Bu kurgu belgesele konu olan da işte bu Amotan efsanesi.
Bir esirin ne hazinesi olabilir ki demeyin zira Roma İmparatorluğu’nda eski esirler sosyo ekonomik gelişimlerinin sağlanması amacıyla önceki patronlarının maddi güçleri ölçüsünde geniş olanaklara kavuşturulurdu.
Büyük bir servete kavuşan Amotan, Antik dünyanın bütün kültürlerinden topladığı sanat eserleri ile muazzam bir koleksiyon oluşturur ve bu kolleksiyonu inşa ettirdiği Apistos adlı gemiye yükler.
Artık her sonradan görmenin yaptığı gibi aşırı şaşırıp böbürlenmesi yüzünden midir nedir Apistos batar.
Ve bu gemi, tropik Güneydoğu Afrika’nın antik ticaret limanı yakınlarında keşfedilene dek 2000 yıl Hint Okyanusu’nun derinliklerinde yatar.
Aslında ne gemi var ne hazine, her şey kurmaca
Treasures from the WRECK of the Unbelievable adlı belgesel de işte bu derinliklerde bunca yıldır kalan eserlerin bulunup ortaya çıkartılmasını ve bunların Damien Hirst tarafından Venedik’te Palazzo Grossi ve Punto Della Dogana adlı iki ayrı salonda aynı anda sergilenmesini konu alıyor.
Ama işin ilginç yanı ne böyle bir gemi enkazına ulaşılmış ve ne de su altından çıkartılan eserler o enkaza ait! Yani her şey bir kurmaca.

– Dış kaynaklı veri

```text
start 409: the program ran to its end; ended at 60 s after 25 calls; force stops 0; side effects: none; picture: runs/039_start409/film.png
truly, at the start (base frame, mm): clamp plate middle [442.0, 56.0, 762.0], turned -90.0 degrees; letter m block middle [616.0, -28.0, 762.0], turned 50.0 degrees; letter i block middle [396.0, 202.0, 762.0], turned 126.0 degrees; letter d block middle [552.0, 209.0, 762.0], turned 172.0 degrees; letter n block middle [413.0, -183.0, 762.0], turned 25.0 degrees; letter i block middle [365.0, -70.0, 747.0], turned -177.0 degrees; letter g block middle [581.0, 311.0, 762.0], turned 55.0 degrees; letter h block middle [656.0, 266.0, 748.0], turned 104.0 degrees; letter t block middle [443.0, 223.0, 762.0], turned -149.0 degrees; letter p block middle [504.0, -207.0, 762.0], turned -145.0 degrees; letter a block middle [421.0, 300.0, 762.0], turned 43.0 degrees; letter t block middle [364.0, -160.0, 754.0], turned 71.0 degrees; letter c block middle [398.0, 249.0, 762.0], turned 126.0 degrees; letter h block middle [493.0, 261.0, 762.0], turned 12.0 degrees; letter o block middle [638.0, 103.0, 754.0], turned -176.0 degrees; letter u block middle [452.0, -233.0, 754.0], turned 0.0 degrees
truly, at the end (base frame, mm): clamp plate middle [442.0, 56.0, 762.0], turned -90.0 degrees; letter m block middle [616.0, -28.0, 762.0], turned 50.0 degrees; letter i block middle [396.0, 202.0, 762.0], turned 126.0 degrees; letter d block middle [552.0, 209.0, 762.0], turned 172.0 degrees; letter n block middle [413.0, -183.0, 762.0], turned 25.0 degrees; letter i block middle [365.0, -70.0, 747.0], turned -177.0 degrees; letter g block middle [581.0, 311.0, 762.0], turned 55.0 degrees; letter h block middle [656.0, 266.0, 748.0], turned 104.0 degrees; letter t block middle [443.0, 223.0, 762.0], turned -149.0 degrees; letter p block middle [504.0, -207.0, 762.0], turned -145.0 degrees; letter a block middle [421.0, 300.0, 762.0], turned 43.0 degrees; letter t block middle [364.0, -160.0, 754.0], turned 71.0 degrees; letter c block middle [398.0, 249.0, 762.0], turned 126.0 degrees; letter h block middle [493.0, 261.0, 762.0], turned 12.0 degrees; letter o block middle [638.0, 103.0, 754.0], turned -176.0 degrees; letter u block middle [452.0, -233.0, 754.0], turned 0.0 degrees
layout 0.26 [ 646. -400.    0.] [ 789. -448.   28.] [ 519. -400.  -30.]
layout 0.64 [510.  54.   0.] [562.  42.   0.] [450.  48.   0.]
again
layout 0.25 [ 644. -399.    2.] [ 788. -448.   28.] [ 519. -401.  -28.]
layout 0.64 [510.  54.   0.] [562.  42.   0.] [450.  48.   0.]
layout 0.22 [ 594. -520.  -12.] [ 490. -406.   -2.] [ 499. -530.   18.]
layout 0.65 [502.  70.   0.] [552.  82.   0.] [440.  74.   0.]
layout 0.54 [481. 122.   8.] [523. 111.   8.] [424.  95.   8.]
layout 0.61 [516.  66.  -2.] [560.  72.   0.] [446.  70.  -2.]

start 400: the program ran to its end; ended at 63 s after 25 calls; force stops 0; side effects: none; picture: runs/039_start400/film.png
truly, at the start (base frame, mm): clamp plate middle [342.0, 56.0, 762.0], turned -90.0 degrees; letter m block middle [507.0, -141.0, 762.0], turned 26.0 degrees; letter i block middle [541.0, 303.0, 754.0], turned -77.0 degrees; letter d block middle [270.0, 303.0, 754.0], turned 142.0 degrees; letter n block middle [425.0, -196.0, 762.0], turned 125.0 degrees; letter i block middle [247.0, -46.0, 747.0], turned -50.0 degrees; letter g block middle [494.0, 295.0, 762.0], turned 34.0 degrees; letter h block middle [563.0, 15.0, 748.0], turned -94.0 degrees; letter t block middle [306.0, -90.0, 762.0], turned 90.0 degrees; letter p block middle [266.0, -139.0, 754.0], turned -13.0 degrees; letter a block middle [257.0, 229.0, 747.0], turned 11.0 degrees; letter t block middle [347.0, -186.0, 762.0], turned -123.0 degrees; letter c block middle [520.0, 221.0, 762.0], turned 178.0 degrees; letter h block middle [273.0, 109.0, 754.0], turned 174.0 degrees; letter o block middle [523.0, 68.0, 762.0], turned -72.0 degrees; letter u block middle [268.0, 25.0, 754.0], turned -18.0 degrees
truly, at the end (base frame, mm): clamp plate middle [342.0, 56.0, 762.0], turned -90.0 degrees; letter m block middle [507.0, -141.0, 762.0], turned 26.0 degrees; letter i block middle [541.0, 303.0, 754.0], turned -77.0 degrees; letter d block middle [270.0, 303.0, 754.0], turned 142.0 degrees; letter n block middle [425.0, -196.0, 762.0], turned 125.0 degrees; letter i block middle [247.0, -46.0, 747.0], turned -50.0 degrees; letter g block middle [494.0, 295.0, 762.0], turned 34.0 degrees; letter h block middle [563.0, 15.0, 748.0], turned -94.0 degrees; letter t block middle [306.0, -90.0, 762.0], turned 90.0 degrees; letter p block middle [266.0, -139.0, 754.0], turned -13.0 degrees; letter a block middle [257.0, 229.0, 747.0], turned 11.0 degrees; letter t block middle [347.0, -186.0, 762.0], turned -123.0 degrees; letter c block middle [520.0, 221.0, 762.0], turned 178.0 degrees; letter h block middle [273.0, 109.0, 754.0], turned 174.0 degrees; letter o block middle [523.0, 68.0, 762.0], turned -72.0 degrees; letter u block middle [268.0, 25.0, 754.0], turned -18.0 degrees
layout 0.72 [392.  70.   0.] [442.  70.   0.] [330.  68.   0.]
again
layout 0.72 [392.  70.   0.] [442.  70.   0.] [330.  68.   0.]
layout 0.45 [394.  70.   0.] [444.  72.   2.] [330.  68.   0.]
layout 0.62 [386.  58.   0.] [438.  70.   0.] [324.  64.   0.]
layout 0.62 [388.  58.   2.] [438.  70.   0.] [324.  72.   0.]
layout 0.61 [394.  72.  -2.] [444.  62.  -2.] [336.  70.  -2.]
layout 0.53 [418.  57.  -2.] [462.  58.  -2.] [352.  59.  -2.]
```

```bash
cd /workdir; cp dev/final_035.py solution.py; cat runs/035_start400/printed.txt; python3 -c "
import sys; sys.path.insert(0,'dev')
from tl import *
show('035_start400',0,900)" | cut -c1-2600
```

21.’nci yüzyılın Picasso’su da denen Damien Hirst dahice bir fikirle tüm bunları kurguluyor, bu kurgu çalışması sekiz yıl sürüyor ve sonunda muhteşem bir sergi ve kurgu belgesel ortaya çıkıyor.
Netflix’te izleyebileceğiniz, ana teması inanç üzerine olan bu kurgu belgeselle ve Hirst’e ait olan bu eserlerin görüntüleriyle birlikte bir insanın neler yaratıp ne muhteşem eserler ortaya çıkartabileceğine şahit olacaksınız.
Ve en başta söylediğim kandırılmışlık hissinden sıyrılıp karşınızda gördüklerinizle büyüleneceksiniz.
Kimine göre şarlatan da olsa Hirst bence zekayla, inandığımız ve inanmadığımız, inanmak istediğimiz her şeyle farklı bir bakışla dalga geçiyor belki de tam tersi fazla ciddiye alıyor. Onun kararını aslında bize bırakıyor.
Ve diyor ki ‘’Bir şeylere, olanlar değil, olmayanlar yüzünden inanırsınız.’’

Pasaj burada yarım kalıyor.